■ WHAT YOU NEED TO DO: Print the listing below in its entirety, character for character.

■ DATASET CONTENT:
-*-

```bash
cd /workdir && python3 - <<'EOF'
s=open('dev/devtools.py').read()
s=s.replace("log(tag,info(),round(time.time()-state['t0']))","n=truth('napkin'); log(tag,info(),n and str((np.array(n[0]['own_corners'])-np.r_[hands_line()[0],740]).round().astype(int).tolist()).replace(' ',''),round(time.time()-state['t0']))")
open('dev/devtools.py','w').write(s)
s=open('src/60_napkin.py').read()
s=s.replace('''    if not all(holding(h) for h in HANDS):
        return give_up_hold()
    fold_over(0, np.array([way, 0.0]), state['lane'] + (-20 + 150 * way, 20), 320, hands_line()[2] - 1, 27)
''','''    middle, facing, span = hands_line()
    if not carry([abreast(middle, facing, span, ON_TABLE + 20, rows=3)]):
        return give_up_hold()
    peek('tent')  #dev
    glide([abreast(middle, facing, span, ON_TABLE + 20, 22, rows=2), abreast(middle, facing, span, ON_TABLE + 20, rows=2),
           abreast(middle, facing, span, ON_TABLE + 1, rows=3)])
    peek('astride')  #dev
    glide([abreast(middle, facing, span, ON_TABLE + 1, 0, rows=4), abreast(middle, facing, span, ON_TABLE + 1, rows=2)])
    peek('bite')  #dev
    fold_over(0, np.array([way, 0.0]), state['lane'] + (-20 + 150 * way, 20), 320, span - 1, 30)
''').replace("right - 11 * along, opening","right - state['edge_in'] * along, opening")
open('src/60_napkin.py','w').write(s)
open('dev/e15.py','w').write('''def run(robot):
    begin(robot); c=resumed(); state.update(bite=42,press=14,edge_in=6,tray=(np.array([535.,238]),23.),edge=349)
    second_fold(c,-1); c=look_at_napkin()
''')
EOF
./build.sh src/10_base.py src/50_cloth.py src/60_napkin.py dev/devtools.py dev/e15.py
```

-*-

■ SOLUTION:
```bash
cd /workdir && python3 - <<'EOF'
s=open('dev/devtools.py').read()
s=s.replace("log(tag,info(),round(time.time()-state['t0']))","n=truth('napkin'); log(tag,info(),n and str((np.array(n[0]['own_corners'])-np.r_[hands_line()[0],740]).round().astype(int).tolist()).replace(' ',''),round(time.time()-state['t0']))")
open('dev/devtools.py','w').write(s)
s=open('src/60_napkin.py').read()
s=s.replace('''    if not all(holding(h) for h in HANDS):
        return give_up_hold()
    fold_over(0, np.array([way, 0.0]), state['lane'] + (-20 + 150 * way, 20), 320, hands_line()[2] - 1, 27)
''','''    middle, facing, span = hands_line()
    if not carry([abreast(middle, facing, span, ON_TABLE + 20, rows=3)]):
        return give_up_hold()
    peek('tent')  #dev
    glide([abreast(middle, facing, span, ON_TABLE + 20, 22, rows=2), abreast(middle, facing, span, ON_TABLE + 20, rows=2),
           abreast(middle, facing, span, ON_TABLE + 1, rows=3)])
    peek('astride')  #dev
    glide([abreast(middle, facing, span, ON_TABLE + 1, 0, rows=4), abreast(middle, facing, span, ON_TABLE + 1, rows=2)])
    peek('bite')  #dev
    fold_over(0, np.array([way, 0.0]), state['lane'] + (-20 + 150 * way, 20), 320, span - 1, 30)
''').replace("right - 11 * along, opening","right - state['edge_in'] * along, opening")
open('src/60_napkin.py','w').write(s)
open('dev/e15.py','w').write('''def run(robot):
    begin(robot); c=resumed(); state.update(bite=42,press=14,edge_in=6,tray=(np.array([535.,238]),23.),edge=349)
    second_fold(c,-1); c=look_at_napkin()
''')
EOF
./build.sh src/10_base.py src/50_cloth.py src/60_napkin.py dev/devtools.py dev/e15.py
```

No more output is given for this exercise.